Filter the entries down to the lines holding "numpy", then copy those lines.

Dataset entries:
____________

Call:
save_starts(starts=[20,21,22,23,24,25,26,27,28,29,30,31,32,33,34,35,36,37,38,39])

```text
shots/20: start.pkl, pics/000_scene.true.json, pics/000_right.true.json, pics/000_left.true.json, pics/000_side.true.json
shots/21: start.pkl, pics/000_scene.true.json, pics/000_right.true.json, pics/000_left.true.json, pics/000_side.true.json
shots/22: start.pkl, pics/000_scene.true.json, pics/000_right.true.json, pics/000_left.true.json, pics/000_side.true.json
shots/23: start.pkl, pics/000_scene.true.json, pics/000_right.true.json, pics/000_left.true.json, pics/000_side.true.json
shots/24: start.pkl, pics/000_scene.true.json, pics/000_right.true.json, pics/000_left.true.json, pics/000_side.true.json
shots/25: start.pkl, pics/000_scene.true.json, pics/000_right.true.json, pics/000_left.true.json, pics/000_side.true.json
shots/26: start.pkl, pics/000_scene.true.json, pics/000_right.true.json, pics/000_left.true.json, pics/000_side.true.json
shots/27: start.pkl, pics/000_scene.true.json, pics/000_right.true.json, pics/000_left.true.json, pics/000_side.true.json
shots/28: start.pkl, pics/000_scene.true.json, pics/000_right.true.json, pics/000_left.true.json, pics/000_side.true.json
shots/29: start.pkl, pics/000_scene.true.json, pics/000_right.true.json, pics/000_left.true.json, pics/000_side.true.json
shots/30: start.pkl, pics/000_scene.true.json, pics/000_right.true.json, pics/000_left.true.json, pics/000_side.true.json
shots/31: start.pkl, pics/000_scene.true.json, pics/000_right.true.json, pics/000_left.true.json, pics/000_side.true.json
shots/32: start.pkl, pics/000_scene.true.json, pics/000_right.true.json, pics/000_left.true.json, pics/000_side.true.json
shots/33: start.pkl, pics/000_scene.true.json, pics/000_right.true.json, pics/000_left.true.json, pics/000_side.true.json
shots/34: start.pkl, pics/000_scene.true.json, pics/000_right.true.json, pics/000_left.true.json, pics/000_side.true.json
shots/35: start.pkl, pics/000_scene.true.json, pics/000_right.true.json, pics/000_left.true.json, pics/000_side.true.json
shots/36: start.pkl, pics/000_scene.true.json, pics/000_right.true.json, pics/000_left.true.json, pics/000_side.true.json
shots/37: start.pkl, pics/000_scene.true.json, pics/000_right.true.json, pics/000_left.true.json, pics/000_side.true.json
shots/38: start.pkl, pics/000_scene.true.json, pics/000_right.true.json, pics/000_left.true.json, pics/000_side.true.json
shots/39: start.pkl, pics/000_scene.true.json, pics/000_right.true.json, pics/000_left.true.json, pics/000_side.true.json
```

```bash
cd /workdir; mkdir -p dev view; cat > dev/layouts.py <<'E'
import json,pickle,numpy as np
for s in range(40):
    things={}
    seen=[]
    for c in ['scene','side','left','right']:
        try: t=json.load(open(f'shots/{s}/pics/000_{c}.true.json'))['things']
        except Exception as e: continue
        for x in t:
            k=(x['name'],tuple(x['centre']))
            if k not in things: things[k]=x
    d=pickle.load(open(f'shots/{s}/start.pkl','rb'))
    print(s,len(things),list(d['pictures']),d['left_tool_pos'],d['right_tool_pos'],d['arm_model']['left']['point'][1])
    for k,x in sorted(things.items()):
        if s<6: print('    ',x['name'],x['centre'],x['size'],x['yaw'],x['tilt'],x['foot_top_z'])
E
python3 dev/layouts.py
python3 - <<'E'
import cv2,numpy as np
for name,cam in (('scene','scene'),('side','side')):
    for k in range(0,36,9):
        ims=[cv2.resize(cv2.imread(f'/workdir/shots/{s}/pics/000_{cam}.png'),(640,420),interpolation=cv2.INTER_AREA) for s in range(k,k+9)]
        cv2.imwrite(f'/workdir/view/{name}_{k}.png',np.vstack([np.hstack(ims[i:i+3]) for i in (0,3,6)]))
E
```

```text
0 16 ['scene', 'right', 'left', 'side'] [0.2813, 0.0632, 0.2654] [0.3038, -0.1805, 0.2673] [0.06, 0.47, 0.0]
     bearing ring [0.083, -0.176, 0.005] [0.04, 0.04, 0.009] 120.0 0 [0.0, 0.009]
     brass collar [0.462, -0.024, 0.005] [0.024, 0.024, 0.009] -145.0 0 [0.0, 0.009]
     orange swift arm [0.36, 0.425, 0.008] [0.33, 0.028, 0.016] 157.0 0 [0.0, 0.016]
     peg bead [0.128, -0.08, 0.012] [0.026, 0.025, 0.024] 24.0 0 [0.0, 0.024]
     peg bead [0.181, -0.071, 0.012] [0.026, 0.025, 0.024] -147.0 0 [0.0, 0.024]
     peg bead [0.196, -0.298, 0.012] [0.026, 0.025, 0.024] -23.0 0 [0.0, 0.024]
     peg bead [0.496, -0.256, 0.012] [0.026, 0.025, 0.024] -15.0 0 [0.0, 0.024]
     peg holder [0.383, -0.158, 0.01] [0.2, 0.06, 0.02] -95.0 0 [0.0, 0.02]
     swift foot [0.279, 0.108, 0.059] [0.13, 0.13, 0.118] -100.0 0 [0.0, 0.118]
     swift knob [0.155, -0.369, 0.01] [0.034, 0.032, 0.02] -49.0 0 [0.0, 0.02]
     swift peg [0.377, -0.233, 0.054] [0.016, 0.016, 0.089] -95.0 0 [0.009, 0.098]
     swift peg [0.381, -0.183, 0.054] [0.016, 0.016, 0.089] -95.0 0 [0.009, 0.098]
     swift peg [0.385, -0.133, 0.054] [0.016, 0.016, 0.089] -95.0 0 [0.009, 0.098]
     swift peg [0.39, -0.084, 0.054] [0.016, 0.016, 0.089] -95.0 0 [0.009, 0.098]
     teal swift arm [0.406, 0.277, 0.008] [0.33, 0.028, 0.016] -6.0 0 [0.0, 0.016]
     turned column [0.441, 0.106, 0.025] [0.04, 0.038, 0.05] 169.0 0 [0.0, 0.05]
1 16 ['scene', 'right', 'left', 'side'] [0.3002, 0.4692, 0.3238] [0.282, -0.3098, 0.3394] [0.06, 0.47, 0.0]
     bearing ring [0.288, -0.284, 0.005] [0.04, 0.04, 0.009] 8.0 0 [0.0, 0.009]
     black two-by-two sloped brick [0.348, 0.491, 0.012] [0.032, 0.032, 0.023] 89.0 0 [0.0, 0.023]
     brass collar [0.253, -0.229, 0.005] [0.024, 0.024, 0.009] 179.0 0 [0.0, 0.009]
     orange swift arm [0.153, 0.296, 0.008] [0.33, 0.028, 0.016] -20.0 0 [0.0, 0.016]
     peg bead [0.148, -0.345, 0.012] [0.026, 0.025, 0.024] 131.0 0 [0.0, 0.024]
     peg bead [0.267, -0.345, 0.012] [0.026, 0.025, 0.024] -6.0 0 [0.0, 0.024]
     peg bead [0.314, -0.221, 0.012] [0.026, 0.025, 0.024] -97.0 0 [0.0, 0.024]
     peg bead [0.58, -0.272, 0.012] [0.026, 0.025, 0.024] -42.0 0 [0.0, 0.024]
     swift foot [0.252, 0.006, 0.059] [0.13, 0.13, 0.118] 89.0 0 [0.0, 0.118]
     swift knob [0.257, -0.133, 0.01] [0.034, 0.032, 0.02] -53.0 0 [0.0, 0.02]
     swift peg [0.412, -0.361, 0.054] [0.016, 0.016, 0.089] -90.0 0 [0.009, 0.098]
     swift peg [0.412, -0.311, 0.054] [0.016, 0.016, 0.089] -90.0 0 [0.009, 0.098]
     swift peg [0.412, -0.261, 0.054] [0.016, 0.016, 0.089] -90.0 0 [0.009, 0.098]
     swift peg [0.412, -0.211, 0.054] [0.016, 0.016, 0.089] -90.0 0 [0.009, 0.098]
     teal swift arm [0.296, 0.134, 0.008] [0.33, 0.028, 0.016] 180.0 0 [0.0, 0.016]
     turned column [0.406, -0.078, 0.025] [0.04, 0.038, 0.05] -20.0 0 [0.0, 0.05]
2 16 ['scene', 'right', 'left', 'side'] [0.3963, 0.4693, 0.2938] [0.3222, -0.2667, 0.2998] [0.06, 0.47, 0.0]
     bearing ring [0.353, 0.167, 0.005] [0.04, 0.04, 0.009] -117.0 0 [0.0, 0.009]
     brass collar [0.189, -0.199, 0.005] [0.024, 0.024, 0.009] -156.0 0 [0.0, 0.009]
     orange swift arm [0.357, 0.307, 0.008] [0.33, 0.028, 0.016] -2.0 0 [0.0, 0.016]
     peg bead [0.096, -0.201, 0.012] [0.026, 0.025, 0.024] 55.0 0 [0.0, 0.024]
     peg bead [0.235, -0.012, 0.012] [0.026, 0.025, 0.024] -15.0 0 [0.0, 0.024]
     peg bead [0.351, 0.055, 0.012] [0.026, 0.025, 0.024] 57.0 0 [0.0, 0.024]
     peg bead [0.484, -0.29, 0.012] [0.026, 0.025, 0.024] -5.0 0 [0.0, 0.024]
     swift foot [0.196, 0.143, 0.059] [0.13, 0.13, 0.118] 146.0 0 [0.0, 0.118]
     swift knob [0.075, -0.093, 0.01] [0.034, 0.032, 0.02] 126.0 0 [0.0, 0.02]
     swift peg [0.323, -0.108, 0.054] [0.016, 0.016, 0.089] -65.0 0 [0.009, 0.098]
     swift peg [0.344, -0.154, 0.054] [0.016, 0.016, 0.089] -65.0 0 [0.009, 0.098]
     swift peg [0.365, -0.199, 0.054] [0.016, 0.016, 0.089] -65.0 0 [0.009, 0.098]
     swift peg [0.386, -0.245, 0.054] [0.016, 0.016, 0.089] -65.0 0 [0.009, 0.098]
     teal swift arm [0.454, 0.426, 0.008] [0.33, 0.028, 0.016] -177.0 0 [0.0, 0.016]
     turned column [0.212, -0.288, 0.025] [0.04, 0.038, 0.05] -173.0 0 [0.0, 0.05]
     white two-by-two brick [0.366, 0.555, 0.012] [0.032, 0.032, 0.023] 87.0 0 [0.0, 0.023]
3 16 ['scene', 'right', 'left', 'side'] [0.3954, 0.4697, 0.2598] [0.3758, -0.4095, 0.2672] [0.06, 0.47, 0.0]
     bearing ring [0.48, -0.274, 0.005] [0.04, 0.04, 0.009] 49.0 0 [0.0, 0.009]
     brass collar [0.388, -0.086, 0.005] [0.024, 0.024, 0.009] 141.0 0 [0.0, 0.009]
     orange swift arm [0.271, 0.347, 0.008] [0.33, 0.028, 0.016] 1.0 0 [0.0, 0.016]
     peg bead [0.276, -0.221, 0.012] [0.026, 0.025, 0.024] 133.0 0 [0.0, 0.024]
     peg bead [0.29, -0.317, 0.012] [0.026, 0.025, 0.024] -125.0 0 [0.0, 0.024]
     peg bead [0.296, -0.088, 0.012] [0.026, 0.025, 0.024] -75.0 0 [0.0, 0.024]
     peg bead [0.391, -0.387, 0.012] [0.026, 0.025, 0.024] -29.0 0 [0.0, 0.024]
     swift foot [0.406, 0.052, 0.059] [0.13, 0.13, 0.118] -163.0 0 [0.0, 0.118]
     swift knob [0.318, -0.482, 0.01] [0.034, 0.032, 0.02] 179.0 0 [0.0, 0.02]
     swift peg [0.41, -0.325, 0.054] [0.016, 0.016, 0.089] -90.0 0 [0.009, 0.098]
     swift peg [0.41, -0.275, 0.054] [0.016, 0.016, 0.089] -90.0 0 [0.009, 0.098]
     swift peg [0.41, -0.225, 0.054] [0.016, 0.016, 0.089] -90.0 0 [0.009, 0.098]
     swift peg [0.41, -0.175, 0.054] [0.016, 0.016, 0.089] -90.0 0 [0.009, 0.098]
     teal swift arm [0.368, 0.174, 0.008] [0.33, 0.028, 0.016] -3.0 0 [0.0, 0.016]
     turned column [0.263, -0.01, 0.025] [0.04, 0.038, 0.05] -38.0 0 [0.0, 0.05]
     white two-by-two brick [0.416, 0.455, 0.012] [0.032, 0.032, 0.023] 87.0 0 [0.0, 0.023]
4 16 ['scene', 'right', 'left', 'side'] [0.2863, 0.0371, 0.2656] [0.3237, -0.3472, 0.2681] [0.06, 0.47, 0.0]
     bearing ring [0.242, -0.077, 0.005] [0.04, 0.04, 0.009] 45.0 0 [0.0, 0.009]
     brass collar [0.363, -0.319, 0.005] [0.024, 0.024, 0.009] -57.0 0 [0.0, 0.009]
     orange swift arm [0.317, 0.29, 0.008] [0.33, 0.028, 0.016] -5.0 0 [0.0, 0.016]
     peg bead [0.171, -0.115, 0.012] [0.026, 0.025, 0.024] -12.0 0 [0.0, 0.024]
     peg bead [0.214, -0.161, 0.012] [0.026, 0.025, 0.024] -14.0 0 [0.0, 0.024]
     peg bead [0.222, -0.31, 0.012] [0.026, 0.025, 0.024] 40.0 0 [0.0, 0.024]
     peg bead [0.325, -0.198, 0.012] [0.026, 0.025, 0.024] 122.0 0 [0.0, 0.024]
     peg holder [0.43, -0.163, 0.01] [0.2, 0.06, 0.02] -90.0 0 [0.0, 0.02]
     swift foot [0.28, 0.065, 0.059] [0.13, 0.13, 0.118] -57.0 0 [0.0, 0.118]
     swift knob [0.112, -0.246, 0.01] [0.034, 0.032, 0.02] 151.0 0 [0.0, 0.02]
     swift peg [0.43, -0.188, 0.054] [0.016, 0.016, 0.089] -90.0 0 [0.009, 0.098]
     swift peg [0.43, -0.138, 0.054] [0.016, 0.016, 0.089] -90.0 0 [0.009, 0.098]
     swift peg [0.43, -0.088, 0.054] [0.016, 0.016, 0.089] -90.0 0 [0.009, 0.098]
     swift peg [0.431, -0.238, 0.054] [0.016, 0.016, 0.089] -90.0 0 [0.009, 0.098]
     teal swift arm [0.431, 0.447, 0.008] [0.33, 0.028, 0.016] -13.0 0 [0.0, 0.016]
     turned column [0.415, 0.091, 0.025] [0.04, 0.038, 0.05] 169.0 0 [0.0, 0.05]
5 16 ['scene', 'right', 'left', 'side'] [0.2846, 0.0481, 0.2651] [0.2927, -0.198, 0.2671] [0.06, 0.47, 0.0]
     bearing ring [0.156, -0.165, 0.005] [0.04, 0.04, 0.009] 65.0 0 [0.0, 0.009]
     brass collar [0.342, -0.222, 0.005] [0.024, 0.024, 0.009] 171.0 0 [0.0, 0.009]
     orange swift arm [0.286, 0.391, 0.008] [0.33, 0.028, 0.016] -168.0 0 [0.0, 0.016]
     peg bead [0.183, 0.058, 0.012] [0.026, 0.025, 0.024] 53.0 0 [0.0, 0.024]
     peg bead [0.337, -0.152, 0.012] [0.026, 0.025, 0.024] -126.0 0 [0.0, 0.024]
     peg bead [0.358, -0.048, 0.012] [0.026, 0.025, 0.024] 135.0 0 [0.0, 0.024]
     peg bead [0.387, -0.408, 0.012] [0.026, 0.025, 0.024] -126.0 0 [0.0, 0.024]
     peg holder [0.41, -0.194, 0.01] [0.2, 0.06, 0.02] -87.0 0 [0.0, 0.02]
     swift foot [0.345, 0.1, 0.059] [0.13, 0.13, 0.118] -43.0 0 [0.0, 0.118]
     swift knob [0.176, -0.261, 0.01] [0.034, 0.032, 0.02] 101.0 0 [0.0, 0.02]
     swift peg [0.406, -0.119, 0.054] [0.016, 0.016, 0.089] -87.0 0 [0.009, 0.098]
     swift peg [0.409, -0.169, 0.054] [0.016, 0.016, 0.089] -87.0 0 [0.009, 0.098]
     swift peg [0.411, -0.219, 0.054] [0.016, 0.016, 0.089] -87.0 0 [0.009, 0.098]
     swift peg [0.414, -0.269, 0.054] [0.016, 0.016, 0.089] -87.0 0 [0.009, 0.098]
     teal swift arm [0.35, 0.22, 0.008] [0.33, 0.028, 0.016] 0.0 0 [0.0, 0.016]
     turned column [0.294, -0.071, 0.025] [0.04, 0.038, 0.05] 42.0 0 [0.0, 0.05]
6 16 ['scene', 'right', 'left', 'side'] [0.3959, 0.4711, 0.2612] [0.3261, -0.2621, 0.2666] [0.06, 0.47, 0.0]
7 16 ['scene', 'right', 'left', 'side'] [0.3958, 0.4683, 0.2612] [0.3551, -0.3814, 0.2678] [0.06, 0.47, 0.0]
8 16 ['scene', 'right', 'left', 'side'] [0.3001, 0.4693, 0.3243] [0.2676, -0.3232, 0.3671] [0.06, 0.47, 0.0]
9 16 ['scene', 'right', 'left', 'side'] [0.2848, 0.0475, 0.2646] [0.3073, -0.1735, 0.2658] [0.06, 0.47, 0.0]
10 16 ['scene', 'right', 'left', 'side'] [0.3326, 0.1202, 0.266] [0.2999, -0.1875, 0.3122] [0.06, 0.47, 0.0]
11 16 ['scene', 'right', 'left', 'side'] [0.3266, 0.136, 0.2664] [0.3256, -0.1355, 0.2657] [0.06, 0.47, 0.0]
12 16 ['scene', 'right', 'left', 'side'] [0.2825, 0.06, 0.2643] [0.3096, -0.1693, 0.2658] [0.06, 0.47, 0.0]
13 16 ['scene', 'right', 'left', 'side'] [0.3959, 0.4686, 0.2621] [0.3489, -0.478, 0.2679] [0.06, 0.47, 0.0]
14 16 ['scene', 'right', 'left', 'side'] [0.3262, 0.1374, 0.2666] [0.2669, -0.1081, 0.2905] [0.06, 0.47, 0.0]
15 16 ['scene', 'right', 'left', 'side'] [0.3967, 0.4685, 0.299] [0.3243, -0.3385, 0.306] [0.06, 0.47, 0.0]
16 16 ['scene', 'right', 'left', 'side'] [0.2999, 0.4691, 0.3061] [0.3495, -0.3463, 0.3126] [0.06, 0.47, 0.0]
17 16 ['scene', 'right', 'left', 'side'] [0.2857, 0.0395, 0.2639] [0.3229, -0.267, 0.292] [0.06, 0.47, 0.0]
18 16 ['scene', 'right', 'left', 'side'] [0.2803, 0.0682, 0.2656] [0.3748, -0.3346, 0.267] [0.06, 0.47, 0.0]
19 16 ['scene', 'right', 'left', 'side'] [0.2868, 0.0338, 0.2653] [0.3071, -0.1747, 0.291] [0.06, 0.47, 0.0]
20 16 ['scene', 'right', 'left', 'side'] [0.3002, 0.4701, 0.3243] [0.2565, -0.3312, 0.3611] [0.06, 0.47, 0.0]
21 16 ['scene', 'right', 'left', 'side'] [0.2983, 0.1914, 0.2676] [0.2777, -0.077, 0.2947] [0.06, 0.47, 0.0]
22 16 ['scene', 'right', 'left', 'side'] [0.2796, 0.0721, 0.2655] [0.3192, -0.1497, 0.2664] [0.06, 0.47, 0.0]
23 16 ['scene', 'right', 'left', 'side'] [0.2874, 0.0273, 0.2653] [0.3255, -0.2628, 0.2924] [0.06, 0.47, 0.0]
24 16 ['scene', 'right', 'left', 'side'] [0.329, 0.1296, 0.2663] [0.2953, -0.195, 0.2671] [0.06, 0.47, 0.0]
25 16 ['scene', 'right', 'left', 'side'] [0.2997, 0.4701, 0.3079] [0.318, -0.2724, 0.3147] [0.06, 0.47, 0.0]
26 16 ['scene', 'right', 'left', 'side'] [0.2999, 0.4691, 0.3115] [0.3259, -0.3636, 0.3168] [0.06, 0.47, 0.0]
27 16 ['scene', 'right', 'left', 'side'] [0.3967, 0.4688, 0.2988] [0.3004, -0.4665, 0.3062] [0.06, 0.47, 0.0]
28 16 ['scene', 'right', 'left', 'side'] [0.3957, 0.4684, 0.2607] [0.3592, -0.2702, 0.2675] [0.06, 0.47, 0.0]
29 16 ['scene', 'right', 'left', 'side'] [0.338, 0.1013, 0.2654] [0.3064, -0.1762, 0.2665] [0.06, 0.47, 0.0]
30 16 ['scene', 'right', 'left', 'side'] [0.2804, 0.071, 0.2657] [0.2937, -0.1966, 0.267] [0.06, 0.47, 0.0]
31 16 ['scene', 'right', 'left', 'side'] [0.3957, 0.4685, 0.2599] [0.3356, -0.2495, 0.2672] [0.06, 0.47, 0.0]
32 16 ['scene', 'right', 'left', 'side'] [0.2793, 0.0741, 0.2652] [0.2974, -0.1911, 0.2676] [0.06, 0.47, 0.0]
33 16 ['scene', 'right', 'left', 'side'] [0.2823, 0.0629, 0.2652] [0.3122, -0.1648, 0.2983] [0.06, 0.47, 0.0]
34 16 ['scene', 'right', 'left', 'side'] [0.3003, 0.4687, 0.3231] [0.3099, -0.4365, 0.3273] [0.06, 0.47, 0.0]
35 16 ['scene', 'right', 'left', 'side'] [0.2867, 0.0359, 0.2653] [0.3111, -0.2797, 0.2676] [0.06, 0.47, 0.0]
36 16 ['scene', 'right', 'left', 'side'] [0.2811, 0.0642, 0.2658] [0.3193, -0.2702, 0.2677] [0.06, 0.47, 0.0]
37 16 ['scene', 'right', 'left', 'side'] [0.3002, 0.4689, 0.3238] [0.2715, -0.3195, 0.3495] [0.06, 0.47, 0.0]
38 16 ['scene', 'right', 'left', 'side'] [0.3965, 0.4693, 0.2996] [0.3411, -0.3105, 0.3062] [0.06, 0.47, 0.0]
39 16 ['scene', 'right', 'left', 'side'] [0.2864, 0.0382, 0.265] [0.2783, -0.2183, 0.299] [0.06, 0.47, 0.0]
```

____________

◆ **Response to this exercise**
import json,pickle,numpy as np
import cv2,numpy as np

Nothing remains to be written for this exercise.